Nous sommes malgré tout conscients que ce genre de mobilisation est surtout fragile et que la pérenniser n’est pas gagné. Tout en préparant les mobilisations à venir, on s’active donc par l’interpellation d’élu(e)s et responsables associati(ve)fs ou administrati(ve)fs, la rédaction de documents d’information, le lien avec d’autres acteurs/trices des luttes sociales... Car si le gouvernement fait mine de reculer et de revenir sur l’article le plus médiatisé, l’esprit du texte reste. C’est le retrait complet du projet que nous exigeons.

Nous n’avons pas affaire à un gouvernement idiot et la lutte doit s’organiser à tous les niveaux si nous voulons gagner et changer cette société qu’on nous prépare activement.

Un projet très clair

Car les initiateurs de ces lois et projets de lois liberticides ne sont pas de simples imbéciles brutaux qui ne jurent que par la violence et la répression sans réfléchir aux conséquences. Tout cela est très réfléchi, au contraire. Le délire sécuritaire dans lequel s’enfonce le monde n’est pas anecdotique.
L’ultrasécuritaire sarkozien relève de la même logique que l’impérialisme dictatorial étatsunien. Le libéralisme crée de la précarité et de la misère, de la discrimination et de la révolte. Le libéralisme a besoin pour survivre malgré son illégitimité d’un système sécuritaire surdéveloppé à même d’écraser dans l’œuf toute velléité contestataire. Or il est indéniable que la délinquance et la révolte d’une partie de la jeunesse, notamment dans des quartiers victimes des politiques libérales, sont, pour partie, liées à ces politiques. Comme l’est l’anti-américanisme dit « primaire », nourri par la brutalité bien réelle des USA.

Dans le même temps, des démagos comme Sarkozy et d’autres exploitants du filon qu’est le « sentiment d’insécurité » ont absolument besoin pour pérenniser leur crédibilité (à défaut d’asseoir une légitimité), à la fois d’entretenir ce sentiment tout en s’agitant et en donnant une illusion d’action véritable. Soyons clairs, sans délinquance dans les banlieues, pas de Sarkozy. Et ils le savent. C’est donc délibérément qu’ils mettent des bâtons dans les roues de ceux et celles qui agissent réellement.
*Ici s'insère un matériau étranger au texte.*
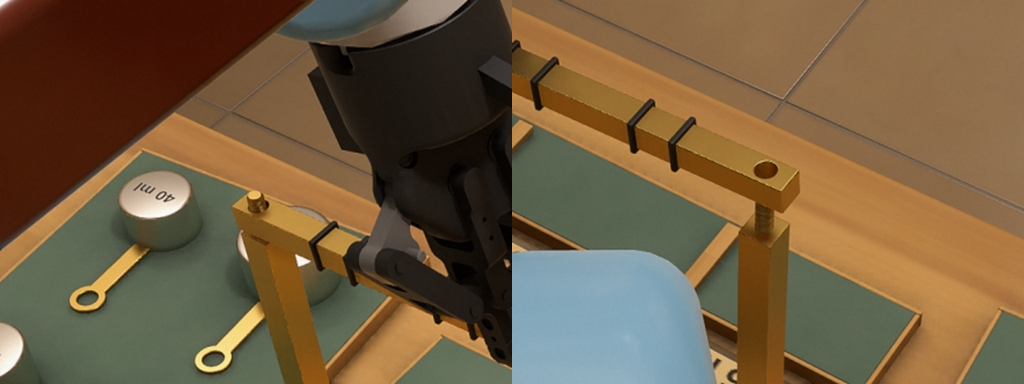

Taper sur la gueule des peuples, ceux des cités-banlieues comme ceux du tiers-monde ou du monde arabe, est un moyen de défense « préventive » incontournable pour ceux qui dirigent le capitalisme mondial. Les frapper avant même que l’idée ne leur vienne de se révolter. Confiner leur révolte dans un petit espace géographique et idéologique sans conséquence. Elle est bien là leur politique : les libéraux sécuritaires qui veulent nous imposer la collaboration savent qu’ils sapent complètement notre travail. Ils le savent et le veulent. Ils entretiennent leur crédibilité, à défaut de légitimité, autour d’un sentiment d’insécurité que nous mettons en danger. Sans sentiment d’insécurité, plus « d’effet TF1 » en faveur du vote pour l’ordre et la sécurité. Ils ont donc besoin que ça pète un peu, dans des quartiers délimités qui ne dérangent pas la bonne bourgeoisie, qui elle vote de toute façon pour eux pour des motifs économiques. Sentiment d’insécurité pour les un(e)s, promesse de toujours plus de fric pour les autres. Pendant que des jeunes de tous âges cassent dans leurs quartiers ou s’enfoncent gentiment dans la misère, ils ne remettent pas en cause le système qui les opprime. Les mêmes, sortant de la galère, pourraient devenir bien plus dangereux s’ils se mettaient à combattre les vraies causes du mal, même par des moyens légaux.

Il est grand temps de se relever et de se révolter.

Nous n’avons à nouveau plus d’autre choix que de collaborer ou désobéir. Des travailleurs sociaux l’ont enfin compris, à Aurillac comme ailleurs.